I have a weakness for foul language. To me, a conversation without an expletive or two is like food without salt and pepper. It falls a little flat.
I try to keep my language polite in front of small children, during job interviews and in meetings. But the rest of the time, I consider myself something of a connaisseur in the creative art of cursing. I’ll spare you the real-life examples: suffice it to say that my vocabulary is liberally spiced.
As soon as I’d achieved a basic level of fluency in French, I tried to go colloquial by slipping a few choice words of slang into my vocabulary. Nothing shocking or crude, I just wanted to be me and tell it like it is in the local lingo.
This is dangerous ground for a foreigner. It’s not that the French don’t swear. They do it well. But there is a time and place. And they don’t expect you, as a non-native speaker and a stranger who has come to their country to learn the language and culture, to use slang – even less to utter gros mots.
‘Les gros mots’* are swear words. Why these words are called ‘big’ rather than ‘bad’ in French remains a mystery. They are generally not big at all but rather short: merde, putain, con.
My early forays into foul French earned me a few raised eyebrows and the odd moment of shocked silence. But what really got me into trouble was when I tried to excuse my bad language by jokingly saying, “Pardon my French!”
“Pardon my – what?” asked my interlocutor, a friend of the family who enjoyed dusting off his conversational English whenever we met. He seemed affronted. I explained that we often used this expression in English to excuse foul language.
This gave him pause. “So, for you, French is equated with bad words?”
“No, not really,” I rushed to explain. “It’s supposed to be funny – as if the swear words were not really English.” I could see he wasn’t getting it. He shook his head in disbelief.
“I’ve heard the English insult the French in many ways before but this is – le comble.” As I wasn’t sure what the comble** was I just shrugged, repeating once again that it wasn’t meant to be insulting – just a joke.
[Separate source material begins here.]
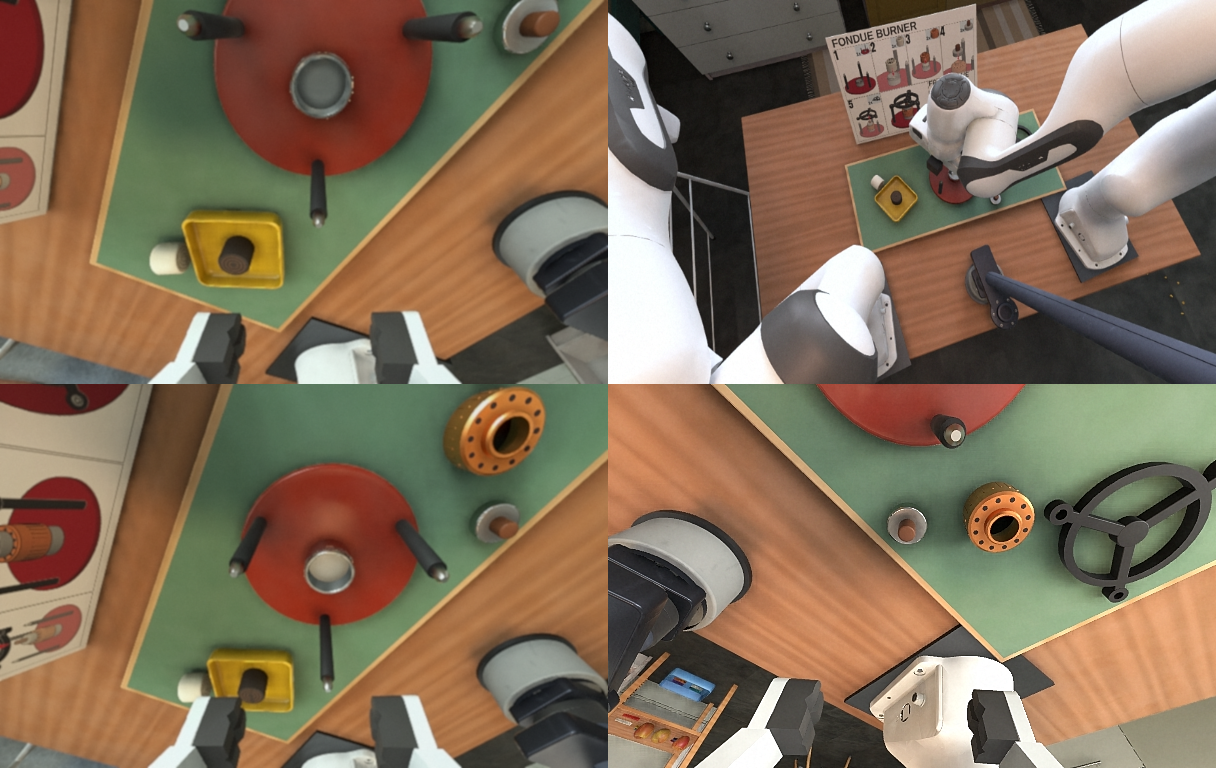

“So we are a joke. I am not sure that most French people would find that funny,” he said, still shaking his head somewhat sadly.
I had inadvertently discovered that the French, for all their arrogance, can be wounded by the slings and arrows of ignoble humour. Their pride can take a lot of blows but not that of being the butt of a joke. Especially when told by the English.
*Gros mots is a familiar expression that comes from the proper word ‘grossièreté’ meaning crude or ignorant.
**C’est le comble = That beats all!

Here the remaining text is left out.